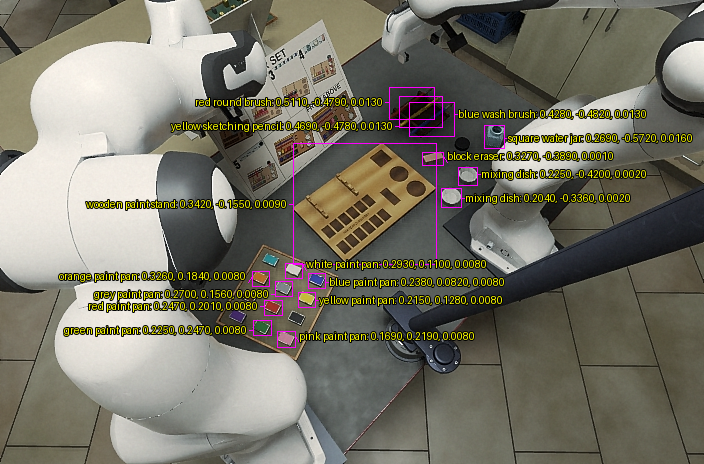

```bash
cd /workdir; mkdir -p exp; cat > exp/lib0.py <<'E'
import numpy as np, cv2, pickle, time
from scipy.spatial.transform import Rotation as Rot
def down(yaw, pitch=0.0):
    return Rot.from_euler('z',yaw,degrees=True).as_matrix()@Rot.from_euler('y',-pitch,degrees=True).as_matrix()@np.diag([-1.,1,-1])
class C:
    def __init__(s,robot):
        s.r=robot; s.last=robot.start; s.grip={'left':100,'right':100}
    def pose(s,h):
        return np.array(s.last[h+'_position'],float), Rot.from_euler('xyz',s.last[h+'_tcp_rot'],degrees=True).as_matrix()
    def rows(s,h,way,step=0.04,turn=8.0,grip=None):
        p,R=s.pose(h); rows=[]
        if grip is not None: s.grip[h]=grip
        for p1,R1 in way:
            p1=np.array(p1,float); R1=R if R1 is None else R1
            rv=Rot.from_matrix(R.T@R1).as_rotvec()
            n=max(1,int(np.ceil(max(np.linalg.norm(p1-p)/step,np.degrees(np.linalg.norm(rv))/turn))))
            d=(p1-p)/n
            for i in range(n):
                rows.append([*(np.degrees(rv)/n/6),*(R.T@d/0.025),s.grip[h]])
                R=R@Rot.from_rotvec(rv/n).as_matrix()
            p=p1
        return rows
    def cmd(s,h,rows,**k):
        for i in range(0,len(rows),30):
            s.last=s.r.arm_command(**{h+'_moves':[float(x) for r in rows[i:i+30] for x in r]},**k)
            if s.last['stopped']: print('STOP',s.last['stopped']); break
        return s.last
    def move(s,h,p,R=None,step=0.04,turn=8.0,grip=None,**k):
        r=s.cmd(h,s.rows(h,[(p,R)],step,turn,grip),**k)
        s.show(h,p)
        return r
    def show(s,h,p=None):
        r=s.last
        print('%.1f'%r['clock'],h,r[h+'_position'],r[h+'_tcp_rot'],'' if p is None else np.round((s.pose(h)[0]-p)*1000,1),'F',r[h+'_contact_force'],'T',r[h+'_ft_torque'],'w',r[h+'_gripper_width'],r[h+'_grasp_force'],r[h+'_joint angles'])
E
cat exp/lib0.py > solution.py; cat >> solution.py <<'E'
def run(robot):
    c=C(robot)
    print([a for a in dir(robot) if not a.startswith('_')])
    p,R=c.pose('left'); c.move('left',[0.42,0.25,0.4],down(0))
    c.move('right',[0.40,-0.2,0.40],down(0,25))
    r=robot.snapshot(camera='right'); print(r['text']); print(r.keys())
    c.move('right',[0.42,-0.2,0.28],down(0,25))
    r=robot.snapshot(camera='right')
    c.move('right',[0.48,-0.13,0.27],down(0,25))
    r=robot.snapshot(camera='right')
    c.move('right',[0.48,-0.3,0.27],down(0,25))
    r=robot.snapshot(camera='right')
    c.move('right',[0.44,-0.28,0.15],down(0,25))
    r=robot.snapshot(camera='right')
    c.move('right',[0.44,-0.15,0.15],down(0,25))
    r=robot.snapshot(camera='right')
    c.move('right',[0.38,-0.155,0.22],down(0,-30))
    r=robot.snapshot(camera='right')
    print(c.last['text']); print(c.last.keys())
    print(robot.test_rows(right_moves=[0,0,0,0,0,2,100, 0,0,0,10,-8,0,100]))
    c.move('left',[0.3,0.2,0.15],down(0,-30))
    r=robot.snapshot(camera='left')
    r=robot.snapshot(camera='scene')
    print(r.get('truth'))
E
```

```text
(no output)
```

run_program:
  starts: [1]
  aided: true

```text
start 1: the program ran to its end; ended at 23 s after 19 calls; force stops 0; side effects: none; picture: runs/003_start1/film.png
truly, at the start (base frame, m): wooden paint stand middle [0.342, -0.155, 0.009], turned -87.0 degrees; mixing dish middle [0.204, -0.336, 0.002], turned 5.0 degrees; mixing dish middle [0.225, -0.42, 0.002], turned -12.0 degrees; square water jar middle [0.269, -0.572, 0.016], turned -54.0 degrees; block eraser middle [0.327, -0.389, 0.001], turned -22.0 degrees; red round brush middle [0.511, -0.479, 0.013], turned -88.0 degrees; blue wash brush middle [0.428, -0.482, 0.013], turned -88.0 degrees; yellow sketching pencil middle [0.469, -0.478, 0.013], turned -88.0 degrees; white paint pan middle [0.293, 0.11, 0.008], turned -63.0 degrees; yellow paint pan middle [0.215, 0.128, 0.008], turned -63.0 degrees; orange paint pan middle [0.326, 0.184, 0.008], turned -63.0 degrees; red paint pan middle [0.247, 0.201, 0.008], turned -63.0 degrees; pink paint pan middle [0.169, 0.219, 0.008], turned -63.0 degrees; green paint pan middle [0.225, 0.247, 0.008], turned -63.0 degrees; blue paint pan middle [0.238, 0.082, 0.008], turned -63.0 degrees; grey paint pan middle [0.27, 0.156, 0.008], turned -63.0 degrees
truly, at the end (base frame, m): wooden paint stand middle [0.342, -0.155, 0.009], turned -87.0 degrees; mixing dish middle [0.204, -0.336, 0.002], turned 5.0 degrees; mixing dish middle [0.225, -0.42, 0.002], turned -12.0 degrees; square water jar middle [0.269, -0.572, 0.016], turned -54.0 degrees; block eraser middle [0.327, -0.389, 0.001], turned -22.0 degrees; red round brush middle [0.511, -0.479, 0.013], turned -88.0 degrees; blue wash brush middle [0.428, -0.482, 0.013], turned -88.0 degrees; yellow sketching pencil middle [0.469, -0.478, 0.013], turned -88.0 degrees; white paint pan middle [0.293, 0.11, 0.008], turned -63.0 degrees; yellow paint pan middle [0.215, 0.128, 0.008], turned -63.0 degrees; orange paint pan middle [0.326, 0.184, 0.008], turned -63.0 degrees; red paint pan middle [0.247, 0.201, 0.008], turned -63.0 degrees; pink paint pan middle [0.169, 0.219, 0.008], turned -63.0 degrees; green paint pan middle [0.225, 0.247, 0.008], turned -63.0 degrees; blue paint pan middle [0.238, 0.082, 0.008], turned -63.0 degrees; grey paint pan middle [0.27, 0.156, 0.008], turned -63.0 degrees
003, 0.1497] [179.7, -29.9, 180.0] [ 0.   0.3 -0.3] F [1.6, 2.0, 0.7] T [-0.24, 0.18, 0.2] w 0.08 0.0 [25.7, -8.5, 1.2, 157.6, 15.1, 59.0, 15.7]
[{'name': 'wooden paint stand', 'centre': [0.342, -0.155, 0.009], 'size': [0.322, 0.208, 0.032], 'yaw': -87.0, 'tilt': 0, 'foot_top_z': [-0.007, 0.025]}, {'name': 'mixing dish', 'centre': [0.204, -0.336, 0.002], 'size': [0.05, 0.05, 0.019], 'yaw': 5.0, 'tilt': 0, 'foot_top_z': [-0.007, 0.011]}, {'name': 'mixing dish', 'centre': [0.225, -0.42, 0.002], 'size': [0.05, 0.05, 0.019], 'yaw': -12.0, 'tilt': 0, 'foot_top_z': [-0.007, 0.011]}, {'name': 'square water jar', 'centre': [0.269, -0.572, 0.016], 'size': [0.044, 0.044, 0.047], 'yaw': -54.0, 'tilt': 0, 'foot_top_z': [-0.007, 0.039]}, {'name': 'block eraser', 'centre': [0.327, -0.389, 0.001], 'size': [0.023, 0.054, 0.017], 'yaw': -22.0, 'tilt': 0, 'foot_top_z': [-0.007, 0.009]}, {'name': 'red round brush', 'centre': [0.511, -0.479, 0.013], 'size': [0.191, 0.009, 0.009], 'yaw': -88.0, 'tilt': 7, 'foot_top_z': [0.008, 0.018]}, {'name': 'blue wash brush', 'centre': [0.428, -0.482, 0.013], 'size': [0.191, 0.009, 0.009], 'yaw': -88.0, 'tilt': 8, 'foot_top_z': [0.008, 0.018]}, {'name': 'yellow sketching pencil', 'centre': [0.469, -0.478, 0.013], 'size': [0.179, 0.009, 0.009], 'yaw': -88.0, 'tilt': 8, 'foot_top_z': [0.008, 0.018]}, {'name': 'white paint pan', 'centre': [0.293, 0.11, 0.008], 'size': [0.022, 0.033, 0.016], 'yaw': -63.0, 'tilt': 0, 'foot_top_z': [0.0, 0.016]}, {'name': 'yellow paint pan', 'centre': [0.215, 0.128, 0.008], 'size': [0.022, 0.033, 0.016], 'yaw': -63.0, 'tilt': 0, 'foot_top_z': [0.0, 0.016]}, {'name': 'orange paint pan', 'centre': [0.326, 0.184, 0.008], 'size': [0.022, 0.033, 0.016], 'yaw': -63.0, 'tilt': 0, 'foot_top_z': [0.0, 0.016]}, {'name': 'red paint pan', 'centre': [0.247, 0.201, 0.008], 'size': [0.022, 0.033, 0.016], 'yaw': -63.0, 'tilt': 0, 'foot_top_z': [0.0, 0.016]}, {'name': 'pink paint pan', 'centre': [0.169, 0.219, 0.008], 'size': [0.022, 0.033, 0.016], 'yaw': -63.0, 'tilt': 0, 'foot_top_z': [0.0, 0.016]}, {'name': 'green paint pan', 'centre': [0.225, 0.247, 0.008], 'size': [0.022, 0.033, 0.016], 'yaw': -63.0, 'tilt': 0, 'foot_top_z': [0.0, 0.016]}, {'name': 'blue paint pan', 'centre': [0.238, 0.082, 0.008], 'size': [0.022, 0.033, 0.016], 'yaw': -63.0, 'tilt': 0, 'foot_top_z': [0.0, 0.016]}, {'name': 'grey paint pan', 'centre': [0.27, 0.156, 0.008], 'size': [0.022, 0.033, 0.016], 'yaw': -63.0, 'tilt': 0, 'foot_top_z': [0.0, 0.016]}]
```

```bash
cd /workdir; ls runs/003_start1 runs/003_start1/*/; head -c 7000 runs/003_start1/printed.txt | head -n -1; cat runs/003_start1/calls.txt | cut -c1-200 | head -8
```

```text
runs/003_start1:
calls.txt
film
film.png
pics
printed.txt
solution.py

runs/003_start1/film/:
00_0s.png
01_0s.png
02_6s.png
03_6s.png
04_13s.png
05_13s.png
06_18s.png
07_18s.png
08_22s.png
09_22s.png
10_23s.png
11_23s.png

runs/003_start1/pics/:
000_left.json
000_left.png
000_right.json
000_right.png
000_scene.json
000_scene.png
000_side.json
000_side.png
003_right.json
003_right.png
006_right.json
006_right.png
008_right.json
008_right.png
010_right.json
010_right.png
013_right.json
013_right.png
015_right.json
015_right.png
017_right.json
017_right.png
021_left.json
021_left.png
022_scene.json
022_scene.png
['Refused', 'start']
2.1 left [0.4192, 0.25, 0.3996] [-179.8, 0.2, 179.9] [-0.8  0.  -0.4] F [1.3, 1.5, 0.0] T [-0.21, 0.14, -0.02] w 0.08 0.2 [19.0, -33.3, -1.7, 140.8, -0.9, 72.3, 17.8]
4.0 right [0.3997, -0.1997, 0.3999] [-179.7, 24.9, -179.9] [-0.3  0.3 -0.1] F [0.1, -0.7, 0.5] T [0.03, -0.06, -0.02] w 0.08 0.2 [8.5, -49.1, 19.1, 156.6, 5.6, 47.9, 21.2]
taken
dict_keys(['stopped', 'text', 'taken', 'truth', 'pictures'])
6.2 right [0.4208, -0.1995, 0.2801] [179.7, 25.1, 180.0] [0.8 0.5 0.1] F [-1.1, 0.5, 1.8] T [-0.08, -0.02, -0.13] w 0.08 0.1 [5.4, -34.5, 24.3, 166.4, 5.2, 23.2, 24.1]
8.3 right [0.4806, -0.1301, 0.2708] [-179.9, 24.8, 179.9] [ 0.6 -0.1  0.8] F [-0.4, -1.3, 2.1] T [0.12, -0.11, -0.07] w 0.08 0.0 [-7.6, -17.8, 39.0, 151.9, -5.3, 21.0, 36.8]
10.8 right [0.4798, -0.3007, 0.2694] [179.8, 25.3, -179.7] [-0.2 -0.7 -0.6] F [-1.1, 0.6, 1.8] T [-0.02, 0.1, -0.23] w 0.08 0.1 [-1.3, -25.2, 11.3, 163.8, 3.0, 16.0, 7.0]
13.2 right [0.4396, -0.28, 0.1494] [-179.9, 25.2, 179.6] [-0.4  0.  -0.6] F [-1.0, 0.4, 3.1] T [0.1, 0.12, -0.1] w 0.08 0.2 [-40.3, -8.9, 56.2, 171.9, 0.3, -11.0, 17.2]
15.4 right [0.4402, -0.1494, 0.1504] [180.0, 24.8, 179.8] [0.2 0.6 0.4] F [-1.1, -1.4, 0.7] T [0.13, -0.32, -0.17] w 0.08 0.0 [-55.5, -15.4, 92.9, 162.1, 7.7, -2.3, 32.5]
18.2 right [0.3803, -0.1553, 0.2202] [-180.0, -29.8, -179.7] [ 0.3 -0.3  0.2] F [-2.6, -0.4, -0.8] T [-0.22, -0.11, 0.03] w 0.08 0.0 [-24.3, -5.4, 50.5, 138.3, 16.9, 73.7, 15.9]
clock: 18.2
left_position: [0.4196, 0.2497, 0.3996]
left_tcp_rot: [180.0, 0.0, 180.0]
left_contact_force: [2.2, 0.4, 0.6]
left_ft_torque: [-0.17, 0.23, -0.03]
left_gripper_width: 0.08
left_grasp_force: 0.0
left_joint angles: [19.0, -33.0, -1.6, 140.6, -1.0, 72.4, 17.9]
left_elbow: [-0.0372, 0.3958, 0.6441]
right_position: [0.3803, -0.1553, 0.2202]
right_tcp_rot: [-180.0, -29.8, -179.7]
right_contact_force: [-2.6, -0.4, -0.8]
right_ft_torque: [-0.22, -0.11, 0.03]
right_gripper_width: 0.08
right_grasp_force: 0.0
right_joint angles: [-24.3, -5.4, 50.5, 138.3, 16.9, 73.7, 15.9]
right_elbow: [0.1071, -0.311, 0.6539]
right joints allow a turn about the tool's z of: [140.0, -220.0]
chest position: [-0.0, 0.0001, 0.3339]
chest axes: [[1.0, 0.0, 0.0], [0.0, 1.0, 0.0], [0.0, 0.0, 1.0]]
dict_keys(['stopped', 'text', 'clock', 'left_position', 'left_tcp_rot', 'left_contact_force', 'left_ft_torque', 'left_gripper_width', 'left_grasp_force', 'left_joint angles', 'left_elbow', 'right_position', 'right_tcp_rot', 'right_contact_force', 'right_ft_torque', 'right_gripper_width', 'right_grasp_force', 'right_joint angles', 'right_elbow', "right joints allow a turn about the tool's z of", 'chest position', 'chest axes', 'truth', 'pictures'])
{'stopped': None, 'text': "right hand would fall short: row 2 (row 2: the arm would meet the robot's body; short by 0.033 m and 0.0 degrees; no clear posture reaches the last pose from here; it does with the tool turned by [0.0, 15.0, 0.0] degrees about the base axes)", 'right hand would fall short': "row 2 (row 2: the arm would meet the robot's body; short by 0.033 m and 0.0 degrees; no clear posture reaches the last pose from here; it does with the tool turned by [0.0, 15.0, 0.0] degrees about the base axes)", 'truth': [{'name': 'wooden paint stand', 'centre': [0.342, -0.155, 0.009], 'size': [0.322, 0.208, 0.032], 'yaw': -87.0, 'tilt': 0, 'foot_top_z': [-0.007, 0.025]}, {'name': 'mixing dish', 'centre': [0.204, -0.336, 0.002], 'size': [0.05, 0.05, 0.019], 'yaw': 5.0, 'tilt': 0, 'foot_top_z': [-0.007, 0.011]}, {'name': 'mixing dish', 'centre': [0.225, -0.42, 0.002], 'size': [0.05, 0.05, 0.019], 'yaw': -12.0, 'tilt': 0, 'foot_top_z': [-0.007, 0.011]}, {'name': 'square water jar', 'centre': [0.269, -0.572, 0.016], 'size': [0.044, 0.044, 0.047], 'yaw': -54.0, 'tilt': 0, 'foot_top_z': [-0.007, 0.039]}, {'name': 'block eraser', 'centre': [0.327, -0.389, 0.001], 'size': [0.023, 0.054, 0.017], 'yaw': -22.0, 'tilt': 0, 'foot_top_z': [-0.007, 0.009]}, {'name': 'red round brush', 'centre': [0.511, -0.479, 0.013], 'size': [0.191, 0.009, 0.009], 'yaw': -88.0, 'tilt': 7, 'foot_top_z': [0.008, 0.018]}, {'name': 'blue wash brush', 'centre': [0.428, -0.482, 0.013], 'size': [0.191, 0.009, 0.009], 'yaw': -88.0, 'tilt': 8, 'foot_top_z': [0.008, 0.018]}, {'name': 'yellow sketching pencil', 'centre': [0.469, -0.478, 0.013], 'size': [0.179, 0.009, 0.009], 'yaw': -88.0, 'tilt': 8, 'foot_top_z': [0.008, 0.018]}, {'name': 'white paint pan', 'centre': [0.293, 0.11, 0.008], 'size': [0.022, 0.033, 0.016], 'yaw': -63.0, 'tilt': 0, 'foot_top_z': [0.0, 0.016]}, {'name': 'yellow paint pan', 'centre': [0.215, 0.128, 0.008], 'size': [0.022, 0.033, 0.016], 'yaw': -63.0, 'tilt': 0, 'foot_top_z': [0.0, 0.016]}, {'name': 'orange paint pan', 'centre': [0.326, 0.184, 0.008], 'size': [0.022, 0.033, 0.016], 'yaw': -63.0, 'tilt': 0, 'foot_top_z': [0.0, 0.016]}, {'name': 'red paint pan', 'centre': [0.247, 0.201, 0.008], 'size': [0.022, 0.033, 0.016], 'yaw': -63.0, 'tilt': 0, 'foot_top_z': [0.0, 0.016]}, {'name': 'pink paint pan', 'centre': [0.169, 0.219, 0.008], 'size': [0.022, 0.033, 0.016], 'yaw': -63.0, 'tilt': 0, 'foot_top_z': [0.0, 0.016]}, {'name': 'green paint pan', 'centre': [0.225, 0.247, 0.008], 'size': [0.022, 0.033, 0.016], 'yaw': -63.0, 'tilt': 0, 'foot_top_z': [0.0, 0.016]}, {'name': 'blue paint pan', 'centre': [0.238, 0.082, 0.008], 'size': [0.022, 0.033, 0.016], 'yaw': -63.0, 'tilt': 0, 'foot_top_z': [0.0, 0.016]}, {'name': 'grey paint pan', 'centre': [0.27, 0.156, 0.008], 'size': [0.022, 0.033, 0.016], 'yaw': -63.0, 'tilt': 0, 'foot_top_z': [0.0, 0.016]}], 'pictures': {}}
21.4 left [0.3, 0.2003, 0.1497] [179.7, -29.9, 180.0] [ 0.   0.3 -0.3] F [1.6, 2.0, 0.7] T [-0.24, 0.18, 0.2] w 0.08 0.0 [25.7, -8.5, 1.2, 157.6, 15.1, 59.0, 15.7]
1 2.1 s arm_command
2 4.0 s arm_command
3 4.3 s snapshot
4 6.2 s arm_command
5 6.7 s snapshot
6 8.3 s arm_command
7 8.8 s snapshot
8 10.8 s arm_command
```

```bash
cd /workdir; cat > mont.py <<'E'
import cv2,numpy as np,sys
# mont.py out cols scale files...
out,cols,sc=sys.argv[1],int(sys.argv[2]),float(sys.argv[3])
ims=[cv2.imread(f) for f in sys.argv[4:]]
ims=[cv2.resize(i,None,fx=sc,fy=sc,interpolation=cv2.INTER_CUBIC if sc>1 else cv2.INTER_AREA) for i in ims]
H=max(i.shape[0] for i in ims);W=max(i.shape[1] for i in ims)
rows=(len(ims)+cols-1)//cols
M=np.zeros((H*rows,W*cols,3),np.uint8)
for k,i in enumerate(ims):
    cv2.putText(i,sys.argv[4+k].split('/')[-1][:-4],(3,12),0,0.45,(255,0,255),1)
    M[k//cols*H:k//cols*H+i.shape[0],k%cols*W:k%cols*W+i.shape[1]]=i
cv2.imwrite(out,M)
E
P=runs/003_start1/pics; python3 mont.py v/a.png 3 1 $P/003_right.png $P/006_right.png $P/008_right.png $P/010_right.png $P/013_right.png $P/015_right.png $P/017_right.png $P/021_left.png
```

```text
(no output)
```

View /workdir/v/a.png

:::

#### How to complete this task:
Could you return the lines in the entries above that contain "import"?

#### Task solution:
import numpy as np, cv2, pickle, time
from scipy.spatial.transform import Rotation as Rot
import cv2,numpy as np,sys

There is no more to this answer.